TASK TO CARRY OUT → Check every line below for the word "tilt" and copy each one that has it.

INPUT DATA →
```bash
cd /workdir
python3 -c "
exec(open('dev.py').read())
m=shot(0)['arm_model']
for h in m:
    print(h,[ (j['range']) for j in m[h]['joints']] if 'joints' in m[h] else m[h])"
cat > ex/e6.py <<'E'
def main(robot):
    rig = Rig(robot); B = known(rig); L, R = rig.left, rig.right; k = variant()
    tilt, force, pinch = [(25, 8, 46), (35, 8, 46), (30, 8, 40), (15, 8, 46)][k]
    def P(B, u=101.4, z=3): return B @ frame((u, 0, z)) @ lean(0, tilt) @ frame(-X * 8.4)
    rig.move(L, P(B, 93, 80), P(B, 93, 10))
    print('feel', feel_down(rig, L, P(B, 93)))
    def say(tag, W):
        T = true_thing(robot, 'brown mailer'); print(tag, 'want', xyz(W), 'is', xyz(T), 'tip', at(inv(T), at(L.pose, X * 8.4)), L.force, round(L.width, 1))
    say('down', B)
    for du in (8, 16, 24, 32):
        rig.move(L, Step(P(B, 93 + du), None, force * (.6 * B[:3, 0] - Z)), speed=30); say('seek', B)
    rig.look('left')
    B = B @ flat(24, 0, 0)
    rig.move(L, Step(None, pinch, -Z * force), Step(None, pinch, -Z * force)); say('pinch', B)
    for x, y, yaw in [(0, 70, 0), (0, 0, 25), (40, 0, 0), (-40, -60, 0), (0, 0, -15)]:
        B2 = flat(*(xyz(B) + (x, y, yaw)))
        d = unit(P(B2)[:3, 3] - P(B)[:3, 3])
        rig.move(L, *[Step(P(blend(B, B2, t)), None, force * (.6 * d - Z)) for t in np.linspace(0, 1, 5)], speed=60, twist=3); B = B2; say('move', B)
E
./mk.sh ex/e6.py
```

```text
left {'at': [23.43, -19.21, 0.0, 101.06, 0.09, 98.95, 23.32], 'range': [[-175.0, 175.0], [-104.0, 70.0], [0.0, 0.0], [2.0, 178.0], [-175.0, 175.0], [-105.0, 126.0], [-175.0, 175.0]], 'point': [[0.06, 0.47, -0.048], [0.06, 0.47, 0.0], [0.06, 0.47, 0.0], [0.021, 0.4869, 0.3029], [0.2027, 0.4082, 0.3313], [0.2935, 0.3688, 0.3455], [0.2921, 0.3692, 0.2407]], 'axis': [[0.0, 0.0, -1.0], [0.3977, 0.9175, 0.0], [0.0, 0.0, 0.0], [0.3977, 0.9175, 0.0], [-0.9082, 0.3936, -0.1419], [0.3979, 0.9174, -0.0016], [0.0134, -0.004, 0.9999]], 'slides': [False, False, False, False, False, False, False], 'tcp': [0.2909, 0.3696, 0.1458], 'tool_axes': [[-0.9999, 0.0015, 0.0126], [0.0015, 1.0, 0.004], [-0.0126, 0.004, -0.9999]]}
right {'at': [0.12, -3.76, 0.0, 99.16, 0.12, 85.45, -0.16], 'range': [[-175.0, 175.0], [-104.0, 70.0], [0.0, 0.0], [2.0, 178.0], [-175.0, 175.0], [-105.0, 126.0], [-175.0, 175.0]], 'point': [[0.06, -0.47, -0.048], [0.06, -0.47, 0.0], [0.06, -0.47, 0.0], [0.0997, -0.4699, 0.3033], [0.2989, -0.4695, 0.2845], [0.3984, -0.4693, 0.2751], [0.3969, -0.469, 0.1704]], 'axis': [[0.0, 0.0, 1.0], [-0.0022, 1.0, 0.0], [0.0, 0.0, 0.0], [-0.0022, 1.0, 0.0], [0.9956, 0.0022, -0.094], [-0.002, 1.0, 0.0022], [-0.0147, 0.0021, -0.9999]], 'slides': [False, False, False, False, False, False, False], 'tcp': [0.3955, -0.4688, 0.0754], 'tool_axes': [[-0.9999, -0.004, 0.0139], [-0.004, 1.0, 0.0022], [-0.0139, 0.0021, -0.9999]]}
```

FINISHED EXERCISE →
    tilt, force, pinch = [(25, 8, 46), (35, 8, 46), (30, 8, 40), (15, 8, 46)][k]
    def P(B, u=101.4, z=3): return B @ frame((u, 0, z)) @ lean(0, tilt) @ frame(-X * 8.4)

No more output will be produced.